Осень 1915 года была для меня значительной не только потому, что я уже вынашивал неотступную идею об электричестве и кислороде, но и потому, что подружился со студентом юридического факультета Московского университета Георгием Ивановичем Зубовым и с кандидатом прав Алексеем Александровичем Дубенским, которые были увлечены сверхмодными формами поэзии, что, однако, не мешало им бывать и в более умеренных литературных кружках, куда они вовлекли и меня, зная мою слабость по этой части. В зимние семестры 1915—1916 годов я познакомился со многими писателями и поэтами. На первом месте среди них для меня в то время стояли Иван Алексеевич Бунин и Валерий Яковлевич Брюсов. Бунин был великим художником слова, Брюсов — виртуозом поэтической выдумки. Оба — ничем не походили друг на друга. И. А. Бунин был прост, добродушен и дружелюбен. В. Я. Брюсов — сложен, насторожен и осторожен. Оба охотно узнавали меня в студенческом сюртуке или в темном пиджаке, когда я встречался с ними в Московском литературно-художественном кружке, что на Большой Дмитровке (ныне Пушкинская улица), или у общих знакомых. Я не рисковал задерживать их своими разговорами более того, чем это было положено правилами приличия. Поэтому я бывал немало удивлен, когда Иван Алексеевич, стихами которого я увлекался еще со времени прочтения книги «Листопад», удостаивал меня трех- или пятиминутного разговора. А однажды его брат, Юлий Алексеевич, и он пригласили меня на литературный вечер, и Иван Алексеевич любезно вручил мне визитную карточку, в которой значилось: «Иван Алексеевич Бунин. Почетный акаде-

 

- 73 -

мик». Но посетить И. А. Бунина мне так и не удалось. То же я мог сказать и про Валерия Яковлевича Брюсова, который всегда угощал меня своими «домашними» папиросами, после того как я однажды похвалил аромат его табака.

— Стамболи? Месаксуди?

— Нет, это смесь,— ответил он и запомнил, что мне понравились его папиросы.

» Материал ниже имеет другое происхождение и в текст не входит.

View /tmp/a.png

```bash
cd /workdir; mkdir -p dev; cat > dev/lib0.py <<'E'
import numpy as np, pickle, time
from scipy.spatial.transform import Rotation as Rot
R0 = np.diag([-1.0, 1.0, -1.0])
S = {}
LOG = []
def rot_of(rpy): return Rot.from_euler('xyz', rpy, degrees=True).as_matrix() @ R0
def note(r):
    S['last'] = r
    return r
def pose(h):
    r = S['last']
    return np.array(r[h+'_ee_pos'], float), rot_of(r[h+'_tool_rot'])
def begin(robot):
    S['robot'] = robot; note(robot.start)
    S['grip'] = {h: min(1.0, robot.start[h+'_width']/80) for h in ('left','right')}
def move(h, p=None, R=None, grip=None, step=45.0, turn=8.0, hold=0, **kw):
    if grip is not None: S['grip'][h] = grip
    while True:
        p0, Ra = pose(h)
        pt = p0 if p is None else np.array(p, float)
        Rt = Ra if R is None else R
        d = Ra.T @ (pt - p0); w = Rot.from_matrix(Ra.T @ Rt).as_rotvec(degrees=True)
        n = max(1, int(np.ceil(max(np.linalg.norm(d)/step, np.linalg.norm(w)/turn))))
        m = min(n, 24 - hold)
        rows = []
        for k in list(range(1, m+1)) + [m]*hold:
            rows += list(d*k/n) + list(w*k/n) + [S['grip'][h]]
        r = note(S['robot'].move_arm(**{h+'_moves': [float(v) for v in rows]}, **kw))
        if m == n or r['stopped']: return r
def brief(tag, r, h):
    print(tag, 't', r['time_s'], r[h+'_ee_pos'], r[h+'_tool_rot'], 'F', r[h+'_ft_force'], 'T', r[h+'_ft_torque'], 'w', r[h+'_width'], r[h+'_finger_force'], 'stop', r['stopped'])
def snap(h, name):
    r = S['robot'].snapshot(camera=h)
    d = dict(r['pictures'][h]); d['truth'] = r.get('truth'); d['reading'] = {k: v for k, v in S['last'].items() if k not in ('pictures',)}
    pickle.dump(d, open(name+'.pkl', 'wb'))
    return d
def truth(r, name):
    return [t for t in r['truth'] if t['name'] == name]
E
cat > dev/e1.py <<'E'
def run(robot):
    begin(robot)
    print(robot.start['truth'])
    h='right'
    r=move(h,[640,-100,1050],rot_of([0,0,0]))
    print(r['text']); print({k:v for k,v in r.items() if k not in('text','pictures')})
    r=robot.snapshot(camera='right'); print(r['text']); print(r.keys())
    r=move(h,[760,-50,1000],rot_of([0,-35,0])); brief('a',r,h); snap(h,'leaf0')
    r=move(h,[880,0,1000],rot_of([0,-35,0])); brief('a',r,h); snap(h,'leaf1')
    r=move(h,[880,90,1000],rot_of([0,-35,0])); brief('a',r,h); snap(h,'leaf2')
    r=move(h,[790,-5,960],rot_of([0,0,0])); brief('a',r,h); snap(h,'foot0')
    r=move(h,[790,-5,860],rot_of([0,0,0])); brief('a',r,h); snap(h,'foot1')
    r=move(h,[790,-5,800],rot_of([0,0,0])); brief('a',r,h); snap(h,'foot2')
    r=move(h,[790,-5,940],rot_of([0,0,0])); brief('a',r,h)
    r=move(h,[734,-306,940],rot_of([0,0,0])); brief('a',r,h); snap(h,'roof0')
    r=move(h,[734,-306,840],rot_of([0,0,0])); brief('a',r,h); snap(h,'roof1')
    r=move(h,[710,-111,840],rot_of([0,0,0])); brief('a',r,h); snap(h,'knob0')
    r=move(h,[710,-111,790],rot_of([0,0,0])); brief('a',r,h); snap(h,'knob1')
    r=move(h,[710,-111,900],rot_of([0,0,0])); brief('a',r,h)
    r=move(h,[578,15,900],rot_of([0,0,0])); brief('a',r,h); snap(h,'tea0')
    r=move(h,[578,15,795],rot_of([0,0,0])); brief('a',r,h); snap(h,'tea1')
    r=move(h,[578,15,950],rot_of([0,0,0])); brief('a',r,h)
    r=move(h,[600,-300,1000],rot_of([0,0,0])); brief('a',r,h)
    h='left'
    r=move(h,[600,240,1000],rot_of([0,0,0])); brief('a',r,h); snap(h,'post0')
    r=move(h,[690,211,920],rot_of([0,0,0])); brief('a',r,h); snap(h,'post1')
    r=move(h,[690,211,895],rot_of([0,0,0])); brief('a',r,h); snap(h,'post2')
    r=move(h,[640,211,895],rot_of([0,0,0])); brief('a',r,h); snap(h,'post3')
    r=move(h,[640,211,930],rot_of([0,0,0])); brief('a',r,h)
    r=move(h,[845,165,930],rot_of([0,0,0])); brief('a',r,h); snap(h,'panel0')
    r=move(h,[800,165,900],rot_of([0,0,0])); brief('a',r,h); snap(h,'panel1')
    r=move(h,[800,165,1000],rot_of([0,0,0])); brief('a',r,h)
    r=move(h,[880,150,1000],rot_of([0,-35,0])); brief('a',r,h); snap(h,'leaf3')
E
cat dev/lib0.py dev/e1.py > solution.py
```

В том же 1915 году я познакомился с целой плеядой писателей и поэтов: Алексеем Николаевичем Толстым с его большой львиной шевелюрой, красавцем в поддевке Леонидом Николаевичем Андреевым, скромным Александром Ивановичем Куприным, Евгением Николаевичем Чириковым, с Игорем Северяниным и, наконец, даже с мадам Вербицкой, автором нашумевшего романа «Ключи счастья».

Как молодые писатели, так и средневозрастные сначала немало потешались над «желтой кофтой» и некоторыми формами футуризма, который уже в те годы давал себя чувствовать.

Но футуризм рос как протест против всего на свете — против монархического строя и против российского мещанства. Впрочем, кое-кто из футуристов дошел до абсурда — до звукоподражания без всякого смысла. Высоко вознеслись в то время Мариенгоф, Шершеневич, Бурлюк, Пастернак. (Мои попытки писать в модном духе ограничились несколькими стишками.)

Всех этих поэтов я знал лично, встречался в «Бродячей собаке», в «Стойле Пегаса» и в «Домино», где в закулисной комнате восседали и спорили о достоинствах русской речи поэт-математик Сергей Павлович Бобров, с которым мне пришлось впоследствии часто общаться и даже сотрудничать, и литературовед Дмитрий Дмитриевич Благой. Это было время, когда Сергей Александрович Есенин ездил по Тверской на лихаче в цилиндре с белой хризантемой в петлице и Владимир Владимирович Маяковский потрясал окна РОСТА и лекционные залы не только своим остроумием, но и своим богатырским рыком. С С. А. Есениным в ближайшие затем годы я встречался в Лито Наркомпроса, а с В. В. Маяковским частенько обедал за одним столом в Доме Герцена на Тверском бульваре, где я столовался в течение ряда лет. Я имел возможность не только хорошо узнать этого талантливого человека, но и не раз испытать на себе его острословие.

 

- 74 -

Однажды кто-то все-таки передал Владимиру Владимировичу тетрадку моих стихов, после прочтения коих он дружески похлопал меня по плечу, сказав:

— Из вас вышел бы неплохой поэт, если бы вы меньше увлекались наукой. Поэзия и наука очень ревнивы: они не признают любовниц! И та и другая кровопийцы!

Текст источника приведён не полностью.